First of all: I just ask this as a sort of proof-of-concept. No guarantees that it will actually be deployed in articlespace, to make it clear upfront. And I have no intention to argue for it now when Scerri's article in Chemistry International telling us about what the project has come up with is still being written and yet to be published. It is just that I thought it was an interesting idea when SMcCandlish proposed it, and that I can definitely see situations in which I think it would be appropriate. ^_^
Now that that's clear: the idea would generally be to have some sort of thing you could click to flip the PT (or really any template) between various forms. Could be used for Sc-Y-La / Sc-Y-Lu; could also be used for something like He-Be vs He-Ne within the specific context of block (periodic table) for example; could even be for something like showing or hiding the extension or flipping between category sets. I can see a lot of possibilities for it beyond just the group 3 and category things, which is why I think developing it might be a good idea anyway. But you're under no obligation to really do it; I was just curious if it could be done. ^_^ Double sharp (talk) 21:18, 24 November 2020 (UTC)
- An addendum summarizing my original yakking: It would be a lot of Lua work, and we'd also need to establish what the default output should be (for people running without JavaScript). And "default" might be universal or something set on a per-category/field basis, or whatever; depends on the consensus discussion outcome[s]. — SMcCandlish ☏ ¢ 😼 21:29, 24 November 2020 (UTC)
- I understand. In my testpage I have two technical options. Third one is todo: that would be "zoom" (so not exactly fits here, but a major need for the PT: show overview PT <-> cell details. Example: see US election broadcasts at CNN or NYT: USA map w/colored states, and opening popup with State detailed numbers).
- c:Category:Animated GIF files can handle table images, pics &tc, and with various precision (fluid/flickering alternations). No pause option AFAIK. Jscript required?

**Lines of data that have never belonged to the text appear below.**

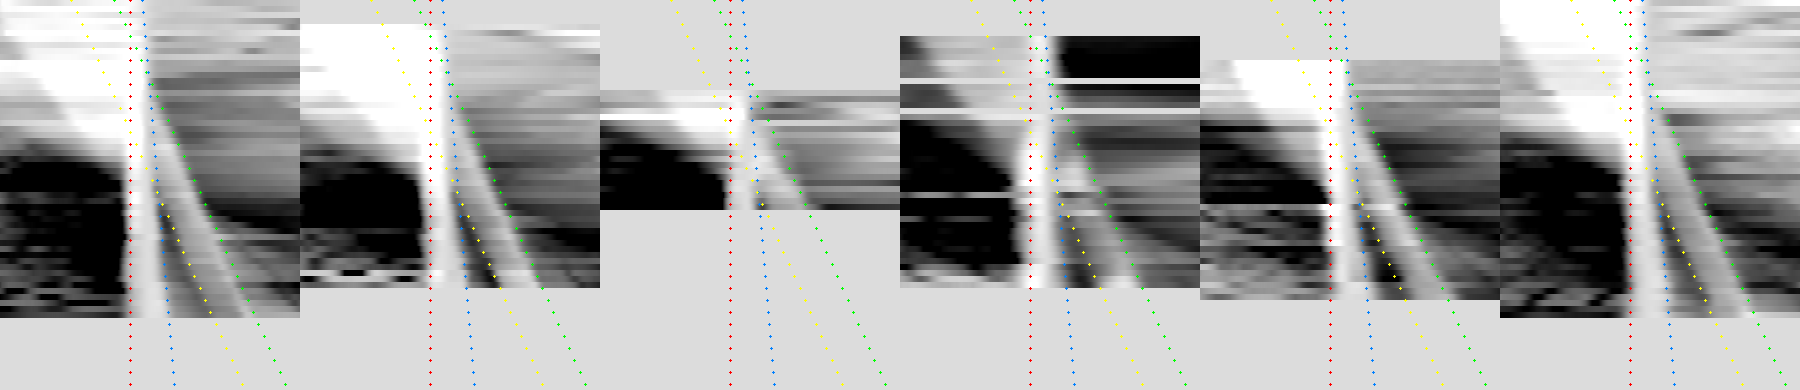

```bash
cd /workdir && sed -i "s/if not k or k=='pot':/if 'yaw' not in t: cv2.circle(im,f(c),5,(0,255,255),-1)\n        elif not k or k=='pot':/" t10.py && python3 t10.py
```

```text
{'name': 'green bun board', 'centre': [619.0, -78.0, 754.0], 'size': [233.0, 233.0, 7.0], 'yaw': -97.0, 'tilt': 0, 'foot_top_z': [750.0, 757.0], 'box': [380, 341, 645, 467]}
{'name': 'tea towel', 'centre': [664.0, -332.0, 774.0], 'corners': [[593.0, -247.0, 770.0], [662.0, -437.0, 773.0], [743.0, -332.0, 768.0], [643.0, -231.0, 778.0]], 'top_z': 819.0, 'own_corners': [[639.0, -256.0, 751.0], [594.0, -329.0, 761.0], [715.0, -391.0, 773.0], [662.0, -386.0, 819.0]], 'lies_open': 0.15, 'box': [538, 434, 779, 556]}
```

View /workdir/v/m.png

- The map options map zooming (Paris example) are hardcoded in Lua for maps (globe coord calculations!). PT would be easier / hardcoded. Could be cluncky?
- Meanwhile, the actual flipping content trbd. -DePiep (talk) 21:52, 24 November 2020 (UTC)
Something weird with the 18-column micro Periodic Table
Hi DePiep. On 25 July, I placed your then-new version of Template:Periodic table (18 columns, micro) on my User page, because I liked it so much. I used the version where I highlighted some of the elements I'm interested in so the mark-up was {{Periodic table (18 columns, micro)|mark=C,H,N,O,S,F,Cl,Br,P}}. Today I noticed that the table now looks like this
| ||||||||||||||||||
It has black marked cells and some others. I'm pretty sure that wasn't how it looked before and is much inferior. Can you explain what is going on and preferably fix it? The issue must be in the depths of what the template calls, as the template itself hasn't been edited since July. Thanks. Mike Turnbull (talk) 14:15, 6 December 2020 (UTC)
- @Michael D. Turnbull: Should be fixed (collateral damage from recently agreed element category colour change, sorry). Double sharp (talk) 15:00, 6 December 2020 (UTC) (talk page stalker)
- Thanks, that's perfect. I wondered whether the discussion on colours was the problem but I haven't been following that closely. Mike Turnbull (talk) 15:18, 6 December 2020 (UTC)
18 or 32 ideas
- Just curious, Mike Turnbull: can you tell us why you prefer this one over the 32-column form? -DePiep (talk) 17:55, 6 December 2020 (UTC)
- {{Periodic table (18 columns, micro)}}
- {{Periodic table (32 columns, micro)}}
- Because I'm an organic chemist and more accustomed to seeing that form of the table! Incidentally, if you remember, I wanted to propose that the 18-column form was tweaked to make the boxes bigger, for use in the Chemboxes of element articles. There is still a discussion proposal for that in my sandbox "here". which it might now be time to resurrect.... Mike Turnbull (talk) 18:09, 6 December 2020 (UTC)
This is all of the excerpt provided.